There is something about being sick. I have several friends who have chronic illnesses – things they will never “cure” or “get over”. Things they will just deal with the rest of their lives. I have several of these chronic illnesses as well, and my surgeries and thyroid cancer have changed my body in ways that will never be repaired. I am trying some new things to control my chronic pain issues, and hopefully those will help some.
The funny thing about being sick is that no one understands it. How you are fatigued all the time no matter what you do, how you feel sick every single morning when you wake up and it takes an hour of walking around/stretching/moving/hot showers/dry heaving to be able to move your body without tons of pain. How your body which is supposed to feel 37 somehow feels 80 most days. They don’t understand what it is like to have the local ER docs and nurses recognize you when you walk in. Some people I know have NEVER been to an ER. My husband knows where the coffee, blanket warmer, vending machines, remote controls, patient belonging bags and most comfortable couch are in our ER. And even he doesn’t understand how I feel.
Even someone else with chronic health problems can’t understand your exact problems. I have a friend who has terrible terrible digestive tract health problems and I simply can’t imagine them. I can eat most of what I want and although my body will store every single bit of it, I can eat it without much trouble. Onions and eating out seem to bother me now a days, but this friend – she can’t eat anything. I mean anything without being in pain. See, even sick people have different health issues that they understand better as well.

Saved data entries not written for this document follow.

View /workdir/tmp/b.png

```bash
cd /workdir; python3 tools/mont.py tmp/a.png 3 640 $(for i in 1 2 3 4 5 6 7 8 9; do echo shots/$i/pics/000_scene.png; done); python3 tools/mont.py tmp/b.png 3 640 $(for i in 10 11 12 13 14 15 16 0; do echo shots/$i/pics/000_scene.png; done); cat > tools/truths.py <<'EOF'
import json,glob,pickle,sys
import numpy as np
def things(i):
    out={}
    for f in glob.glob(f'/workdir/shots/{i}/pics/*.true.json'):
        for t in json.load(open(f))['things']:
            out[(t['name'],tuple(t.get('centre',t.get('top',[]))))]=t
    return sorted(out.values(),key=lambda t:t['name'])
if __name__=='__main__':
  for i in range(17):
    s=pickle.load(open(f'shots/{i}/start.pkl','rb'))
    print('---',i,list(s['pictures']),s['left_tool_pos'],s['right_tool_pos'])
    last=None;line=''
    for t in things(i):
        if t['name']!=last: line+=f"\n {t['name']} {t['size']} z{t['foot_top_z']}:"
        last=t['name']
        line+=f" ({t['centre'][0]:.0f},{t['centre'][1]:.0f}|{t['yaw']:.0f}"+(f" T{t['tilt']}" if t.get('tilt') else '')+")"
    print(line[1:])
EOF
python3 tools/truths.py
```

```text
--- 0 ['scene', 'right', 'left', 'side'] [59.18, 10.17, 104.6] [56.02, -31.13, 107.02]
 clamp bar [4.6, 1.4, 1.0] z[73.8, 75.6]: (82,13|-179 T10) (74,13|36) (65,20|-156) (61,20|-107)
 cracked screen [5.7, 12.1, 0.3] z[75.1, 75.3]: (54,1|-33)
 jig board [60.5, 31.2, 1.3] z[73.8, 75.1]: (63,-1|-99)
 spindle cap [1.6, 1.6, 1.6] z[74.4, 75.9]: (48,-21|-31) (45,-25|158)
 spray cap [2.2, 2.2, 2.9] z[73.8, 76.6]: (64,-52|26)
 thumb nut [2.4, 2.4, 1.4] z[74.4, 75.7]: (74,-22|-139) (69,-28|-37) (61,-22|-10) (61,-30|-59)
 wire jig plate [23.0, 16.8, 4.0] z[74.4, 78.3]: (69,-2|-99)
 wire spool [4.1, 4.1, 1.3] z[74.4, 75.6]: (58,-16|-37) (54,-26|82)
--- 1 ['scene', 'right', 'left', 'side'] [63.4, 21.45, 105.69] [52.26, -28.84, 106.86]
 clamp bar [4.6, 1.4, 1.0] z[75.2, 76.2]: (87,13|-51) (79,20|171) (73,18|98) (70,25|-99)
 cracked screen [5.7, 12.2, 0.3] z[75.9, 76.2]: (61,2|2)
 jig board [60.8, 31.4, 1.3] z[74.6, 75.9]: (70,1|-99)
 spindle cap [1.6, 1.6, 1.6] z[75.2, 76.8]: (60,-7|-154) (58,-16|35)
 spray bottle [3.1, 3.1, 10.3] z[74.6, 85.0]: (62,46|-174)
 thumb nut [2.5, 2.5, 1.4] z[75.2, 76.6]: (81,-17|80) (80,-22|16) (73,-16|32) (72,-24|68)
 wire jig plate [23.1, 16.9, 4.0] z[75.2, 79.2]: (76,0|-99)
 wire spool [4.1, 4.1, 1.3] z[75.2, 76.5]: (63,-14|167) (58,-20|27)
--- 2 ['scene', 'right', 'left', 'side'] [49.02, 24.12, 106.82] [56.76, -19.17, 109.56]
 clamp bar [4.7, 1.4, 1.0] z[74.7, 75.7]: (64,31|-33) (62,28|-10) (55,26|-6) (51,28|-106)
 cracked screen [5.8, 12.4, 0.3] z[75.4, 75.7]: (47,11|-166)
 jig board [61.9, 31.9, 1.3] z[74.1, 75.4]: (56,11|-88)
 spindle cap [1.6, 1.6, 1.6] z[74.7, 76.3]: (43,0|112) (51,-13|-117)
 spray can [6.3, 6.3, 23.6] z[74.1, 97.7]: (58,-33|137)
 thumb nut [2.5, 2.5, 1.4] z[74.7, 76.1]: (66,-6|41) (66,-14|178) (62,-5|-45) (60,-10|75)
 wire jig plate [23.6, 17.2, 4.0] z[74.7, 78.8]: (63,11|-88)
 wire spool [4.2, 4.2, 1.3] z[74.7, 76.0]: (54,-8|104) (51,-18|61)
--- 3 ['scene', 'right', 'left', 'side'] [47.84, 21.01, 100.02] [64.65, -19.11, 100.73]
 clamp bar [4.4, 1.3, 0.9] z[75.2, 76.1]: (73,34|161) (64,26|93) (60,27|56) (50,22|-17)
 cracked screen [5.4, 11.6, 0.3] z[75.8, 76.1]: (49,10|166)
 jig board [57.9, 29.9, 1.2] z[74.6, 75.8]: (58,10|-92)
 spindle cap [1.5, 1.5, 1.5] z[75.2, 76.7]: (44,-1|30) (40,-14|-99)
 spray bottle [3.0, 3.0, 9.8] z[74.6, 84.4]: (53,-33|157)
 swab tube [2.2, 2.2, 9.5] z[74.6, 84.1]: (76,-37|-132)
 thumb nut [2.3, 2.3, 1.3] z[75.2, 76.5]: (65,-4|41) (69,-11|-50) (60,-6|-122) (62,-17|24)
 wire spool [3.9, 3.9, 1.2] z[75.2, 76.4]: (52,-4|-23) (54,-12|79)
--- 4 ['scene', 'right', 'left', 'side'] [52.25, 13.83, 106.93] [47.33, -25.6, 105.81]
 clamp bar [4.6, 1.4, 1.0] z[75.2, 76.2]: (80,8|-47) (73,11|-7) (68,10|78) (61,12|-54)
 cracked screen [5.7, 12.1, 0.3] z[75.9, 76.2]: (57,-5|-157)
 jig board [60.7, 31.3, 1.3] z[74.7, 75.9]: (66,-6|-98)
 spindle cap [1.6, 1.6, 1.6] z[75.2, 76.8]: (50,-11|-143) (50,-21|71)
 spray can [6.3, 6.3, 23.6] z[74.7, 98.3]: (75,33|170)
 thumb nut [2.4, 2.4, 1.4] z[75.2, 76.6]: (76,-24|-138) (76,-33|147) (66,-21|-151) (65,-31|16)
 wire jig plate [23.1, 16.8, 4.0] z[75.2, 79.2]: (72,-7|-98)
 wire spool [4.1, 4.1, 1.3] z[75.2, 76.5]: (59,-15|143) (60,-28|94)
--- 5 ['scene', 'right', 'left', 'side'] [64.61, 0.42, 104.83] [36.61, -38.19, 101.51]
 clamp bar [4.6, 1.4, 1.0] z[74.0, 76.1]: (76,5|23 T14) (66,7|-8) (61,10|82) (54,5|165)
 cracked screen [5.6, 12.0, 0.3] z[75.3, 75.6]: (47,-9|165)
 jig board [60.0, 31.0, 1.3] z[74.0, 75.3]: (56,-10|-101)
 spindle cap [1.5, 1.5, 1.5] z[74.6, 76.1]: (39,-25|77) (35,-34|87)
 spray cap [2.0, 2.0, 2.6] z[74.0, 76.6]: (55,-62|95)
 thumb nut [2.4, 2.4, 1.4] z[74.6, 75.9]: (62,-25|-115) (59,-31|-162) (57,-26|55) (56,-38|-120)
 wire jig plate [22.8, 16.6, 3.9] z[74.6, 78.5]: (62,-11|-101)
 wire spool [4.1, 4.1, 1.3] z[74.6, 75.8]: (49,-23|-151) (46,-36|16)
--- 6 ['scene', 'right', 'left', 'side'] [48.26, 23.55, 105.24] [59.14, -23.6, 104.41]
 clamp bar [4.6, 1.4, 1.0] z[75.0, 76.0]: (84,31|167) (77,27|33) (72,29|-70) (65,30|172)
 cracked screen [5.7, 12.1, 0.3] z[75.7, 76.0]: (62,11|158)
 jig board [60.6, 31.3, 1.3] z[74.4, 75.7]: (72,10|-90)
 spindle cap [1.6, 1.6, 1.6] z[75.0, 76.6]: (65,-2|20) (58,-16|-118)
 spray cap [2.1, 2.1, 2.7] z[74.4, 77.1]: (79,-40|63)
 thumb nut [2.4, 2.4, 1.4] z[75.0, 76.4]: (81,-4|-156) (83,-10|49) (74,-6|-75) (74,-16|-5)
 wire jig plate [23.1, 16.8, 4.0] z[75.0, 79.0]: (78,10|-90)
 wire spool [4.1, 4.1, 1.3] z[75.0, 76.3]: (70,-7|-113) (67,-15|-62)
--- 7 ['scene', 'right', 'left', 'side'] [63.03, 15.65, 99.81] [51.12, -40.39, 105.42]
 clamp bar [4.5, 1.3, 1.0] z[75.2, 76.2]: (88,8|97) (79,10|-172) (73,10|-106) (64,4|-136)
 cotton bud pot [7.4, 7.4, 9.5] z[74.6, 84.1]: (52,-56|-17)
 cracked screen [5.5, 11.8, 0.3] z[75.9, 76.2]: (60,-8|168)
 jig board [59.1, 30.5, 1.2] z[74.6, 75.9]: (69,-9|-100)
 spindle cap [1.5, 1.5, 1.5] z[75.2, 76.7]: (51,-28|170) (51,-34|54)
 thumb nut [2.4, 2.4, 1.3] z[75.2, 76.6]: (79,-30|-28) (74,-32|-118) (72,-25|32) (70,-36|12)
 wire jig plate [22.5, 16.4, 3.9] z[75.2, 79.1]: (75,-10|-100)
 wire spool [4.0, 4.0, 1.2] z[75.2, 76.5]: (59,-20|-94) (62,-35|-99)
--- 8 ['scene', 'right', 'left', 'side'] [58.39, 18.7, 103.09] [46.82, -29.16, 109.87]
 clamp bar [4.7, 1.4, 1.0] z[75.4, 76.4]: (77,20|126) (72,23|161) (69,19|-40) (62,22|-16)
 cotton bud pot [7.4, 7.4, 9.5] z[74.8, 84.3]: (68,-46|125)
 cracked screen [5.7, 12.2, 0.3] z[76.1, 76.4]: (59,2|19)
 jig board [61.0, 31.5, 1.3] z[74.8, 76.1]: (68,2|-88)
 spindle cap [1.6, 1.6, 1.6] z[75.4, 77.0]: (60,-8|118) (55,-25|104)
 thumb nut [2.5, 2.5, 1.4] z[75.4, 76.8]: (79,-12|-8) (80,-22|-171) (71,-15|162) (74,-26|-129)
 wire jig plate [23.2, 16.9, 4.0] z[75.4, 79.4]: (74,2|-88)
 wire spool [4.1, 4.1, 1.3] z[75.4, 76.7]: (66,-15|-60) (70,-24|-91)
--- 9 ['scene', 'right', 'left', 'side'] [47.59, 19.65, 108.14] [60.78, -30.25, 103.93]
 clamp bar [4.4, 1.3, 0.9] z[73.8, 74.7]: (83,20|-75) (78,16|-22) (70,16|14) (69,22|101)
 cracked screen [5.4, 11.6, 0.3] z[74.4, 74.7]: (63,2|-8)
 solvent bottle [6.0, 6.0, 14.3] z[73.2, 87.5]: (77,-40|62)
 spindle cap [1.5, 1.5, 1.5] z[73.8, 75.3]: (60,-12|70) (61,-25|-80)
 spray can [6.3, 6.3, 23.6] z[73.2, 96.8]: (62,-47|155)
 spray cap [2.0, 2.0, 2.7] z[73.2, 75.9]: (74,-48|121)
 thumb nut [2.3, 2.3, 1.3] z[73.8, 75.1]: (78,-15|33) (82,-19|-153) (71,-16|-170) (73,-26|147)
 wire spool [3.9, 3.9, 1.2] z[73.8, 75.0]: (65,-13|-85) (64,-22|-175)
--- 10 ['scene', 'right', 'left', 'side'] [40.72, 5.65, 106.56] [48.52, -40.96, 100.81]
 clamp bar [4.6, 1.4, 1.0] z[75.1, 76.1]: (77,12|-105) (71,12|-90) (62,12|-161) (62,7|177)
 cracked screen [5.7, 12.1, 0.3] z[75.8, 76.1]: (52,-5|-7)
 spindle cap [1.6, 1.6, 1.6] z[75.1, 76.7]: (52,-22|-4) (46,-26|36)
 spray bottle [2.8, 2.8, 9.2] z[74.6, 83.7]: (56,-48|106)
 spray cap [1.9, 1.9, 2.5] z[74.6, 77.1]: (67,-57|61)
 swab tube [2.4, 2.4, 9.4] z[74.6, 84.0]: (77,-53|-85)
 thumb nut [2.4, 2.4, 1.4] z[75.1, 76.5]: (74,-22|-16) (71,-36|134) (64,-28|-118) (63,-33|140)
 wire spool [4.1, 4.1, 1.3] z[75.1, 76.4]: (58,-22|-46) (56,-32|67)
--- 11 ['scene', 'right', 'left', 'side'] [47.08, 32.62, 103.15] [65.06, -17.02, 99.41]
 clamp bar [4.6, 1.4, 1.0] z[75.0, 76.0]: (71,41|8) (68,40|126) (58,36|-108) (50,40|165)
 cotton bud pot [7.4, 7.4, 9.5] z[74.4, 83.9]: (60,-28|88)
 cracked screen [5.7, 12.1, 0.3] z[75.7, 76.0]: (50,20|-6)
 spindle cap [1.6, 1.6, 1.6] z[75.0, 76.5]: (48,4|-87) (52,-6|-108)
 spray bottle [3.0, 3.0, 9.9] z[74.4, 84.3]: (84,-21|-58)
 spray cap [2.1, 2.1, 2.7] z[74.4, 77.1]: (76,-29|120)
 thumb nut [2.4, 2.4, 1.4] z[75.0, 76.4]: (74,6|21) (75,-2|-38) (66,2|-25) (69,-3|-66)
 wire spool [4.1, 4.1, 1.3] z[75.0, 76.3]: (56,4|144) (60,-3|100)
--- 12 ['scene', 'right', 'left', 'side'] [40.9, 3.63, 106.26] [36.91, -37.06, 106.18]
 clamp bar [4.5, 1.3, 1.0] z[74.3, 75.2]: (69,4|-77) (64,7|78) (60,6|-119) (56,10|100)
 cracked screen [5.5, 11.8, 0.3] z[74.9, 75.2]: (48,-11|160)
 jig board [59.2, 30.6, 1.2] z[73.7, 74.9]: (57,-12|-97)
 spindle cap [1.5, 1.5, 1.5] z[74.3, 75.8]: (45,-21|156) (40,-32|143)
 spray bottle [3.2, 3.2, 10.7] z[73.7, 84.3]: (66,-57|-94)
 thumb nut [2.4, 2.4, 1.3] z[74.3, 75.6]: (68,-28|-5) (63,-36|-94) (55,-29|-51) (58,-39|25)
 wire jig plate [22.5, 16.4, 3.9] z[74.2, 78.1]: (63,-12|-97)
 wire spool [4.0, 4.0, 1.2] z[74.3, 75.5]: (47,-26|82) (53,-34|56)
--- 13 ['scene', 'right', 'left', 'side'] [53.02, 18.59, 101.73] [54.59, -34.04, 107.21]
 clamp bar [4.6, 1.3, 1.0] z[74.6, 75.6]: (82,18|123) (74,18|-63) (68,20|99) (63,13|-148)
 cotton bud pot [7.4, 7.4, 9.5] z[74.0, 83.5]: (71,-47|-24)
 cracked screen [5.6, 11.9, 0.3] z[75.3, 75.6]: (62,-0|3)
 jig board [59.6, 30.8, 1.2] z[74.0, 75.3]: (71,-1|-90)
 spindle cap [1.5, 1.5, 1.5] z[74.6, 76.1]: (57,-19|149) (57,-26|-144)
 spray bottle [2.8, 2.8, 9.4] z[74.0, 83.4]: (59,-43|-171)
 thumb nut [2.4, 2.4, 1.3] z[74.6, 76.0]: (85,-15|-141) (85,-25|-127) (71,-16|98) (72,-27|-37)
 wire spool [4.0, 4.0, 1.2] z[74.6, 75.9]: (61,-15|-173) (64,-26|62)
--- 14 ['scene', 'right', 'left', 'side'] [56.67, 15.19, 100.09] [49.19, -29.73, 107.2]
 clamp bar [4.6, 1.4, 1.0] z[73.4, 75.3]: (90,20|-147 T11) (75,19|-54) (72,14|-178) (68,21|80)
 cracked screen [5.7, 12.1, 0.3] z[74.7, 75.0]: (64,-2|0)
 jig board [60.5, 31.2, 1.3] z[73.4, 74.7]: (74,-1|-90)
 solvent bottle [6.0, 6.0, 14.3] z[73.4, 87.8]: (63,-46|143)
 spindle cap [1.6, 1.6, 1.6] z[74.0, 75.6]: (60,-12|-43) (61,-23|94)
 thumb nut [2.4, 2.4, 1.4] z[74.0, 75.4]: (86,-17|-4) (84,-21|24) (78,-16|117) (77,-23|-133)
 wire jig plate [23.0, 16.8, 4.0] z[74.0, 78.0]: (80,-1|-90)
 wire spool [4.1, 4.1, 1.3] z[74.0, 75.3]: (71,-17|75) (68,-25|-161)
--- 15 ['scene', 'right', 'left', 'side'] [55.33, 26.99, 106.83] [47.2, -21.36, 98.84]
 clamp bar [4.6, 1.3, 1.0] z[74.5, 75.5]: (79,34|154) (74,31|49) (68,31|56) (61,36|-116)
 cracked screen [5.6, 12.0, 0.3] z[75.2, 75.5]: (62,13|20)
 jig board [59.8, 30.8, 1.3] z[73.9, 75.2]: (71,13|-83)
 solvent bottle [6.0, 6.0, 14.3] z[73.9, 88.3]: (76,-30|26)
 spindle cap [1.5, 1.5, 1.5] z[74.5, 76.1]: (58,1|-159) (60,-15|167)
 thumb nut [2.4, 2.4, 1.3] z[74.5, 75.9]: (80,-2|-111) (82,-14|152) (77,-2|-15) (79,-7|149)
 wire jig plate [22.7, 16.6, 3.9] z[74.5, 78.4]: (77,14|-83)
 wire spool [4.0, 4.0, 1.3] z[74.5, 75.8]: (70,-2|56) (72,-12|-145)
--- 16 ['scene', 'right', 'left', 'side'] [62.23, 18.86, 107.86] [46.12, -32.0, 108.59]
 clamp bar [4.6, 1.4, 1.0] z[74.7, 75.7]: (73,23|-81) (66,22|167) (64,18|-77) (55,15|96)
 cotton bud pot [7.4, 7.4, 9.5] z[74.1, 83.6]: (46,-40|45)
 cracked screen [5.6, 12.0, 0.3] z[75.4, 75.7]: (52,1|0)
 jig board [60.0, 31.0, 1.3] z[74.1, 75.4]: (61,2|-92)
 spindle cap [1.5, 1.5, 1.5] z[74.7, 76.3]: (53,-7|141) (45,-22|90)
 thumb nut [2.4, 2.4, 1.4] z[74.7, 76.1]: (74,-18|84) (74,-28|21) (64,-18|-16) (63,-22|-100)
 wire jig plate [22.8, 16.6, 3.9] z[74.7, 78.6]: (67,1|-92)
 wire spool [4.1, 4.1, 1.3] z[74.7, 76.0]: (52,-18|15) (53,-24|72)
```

Tonight I am staying home from a party I really wanted to go to. I haven’t gone to much this last 6 months and I was kind of excited to get out of the house. Mostly I wanted to go because my baby loves parties and we haven’t had enough lately – or been to enough. He loves to dance. He loves the lights and music. He loves seeing the other kids. He loves dressing up and the special glasses and the adults acting silly. He loves a good party. In fact, for a while in his life when he was younger everything was a party. If we were going to the zoo he called it a “zoo party”, if we had ice cream we were having an “ice cream party.” I love that he loves to party. So I wanted to take him and party.
I am home because I have been sick since the end of December. A good 2.5 weeks. I don’t know if I fatigued myself or if something is going on with me. Usually if it’s fatigue I feel better after some time resting. I take a day my hubby is off and spend most of it in bed, I spend much of the day during the next few days literally lying on the couch. I start to feel better. But I have done this and it isn’t helping. I am still sick. This week has been really bad and I know if I had gone it would be very hard on my body. Even to go sit. I have found if I continue just to keep pushing, to force myself to go have fun, to force myself to take my son out, to force myself to get everything done at home… I have found that I make it worse and I have ended up in the hospital or in bed for days a time or two because of it.
So, tonight I am home. And my whole family is at the party. Word is my son made a toast. I can’t wait to see the video.
I am resting. That’s ok, because that’s what my body needs. I am a little sad – I have always been one of those “what am I missing” people. But I am ok.
My husband’s aunt came over to get everyone for the party. She asked me why was I sick. She said she felt sorry for me. The funny thing is, I don’t know why I am sick so much. I am sick all the time with one or another of my chronic problems and honestly I am kind of tired of it. I have gotten somewhat of a handle on my migraines thanks to botox injections, but now I have new problems cropping up. I guess this is just how life is for me and I will just deal with it and continue to do my best to have a healthy lifestyle and feel better.
I have learned one important thing from all of this though.
No one truly appreciates their health until they don’t have it anymore. People treat their bodies terribly (I did) and they go running or go play volley ball with friends or go hang out until 4 am playing video games and they never realize that they have something others don’t.
Please, if you have your health, treat it well. Appreciate it. If you have a body that doesn’t hurt every minute of the day, stop and enjoy that freedom – that comfort – that “not pain” state. If you are healthy, stop – EVERY. SINGLE. DAY. – just once a day – and think of something you are thankful you can do with your body that others can’t. It is a hard thing to appreciate if you haven’t felt poorly before. I just wish I had appreciated it before – had done more with my healthy body. Had treated it better.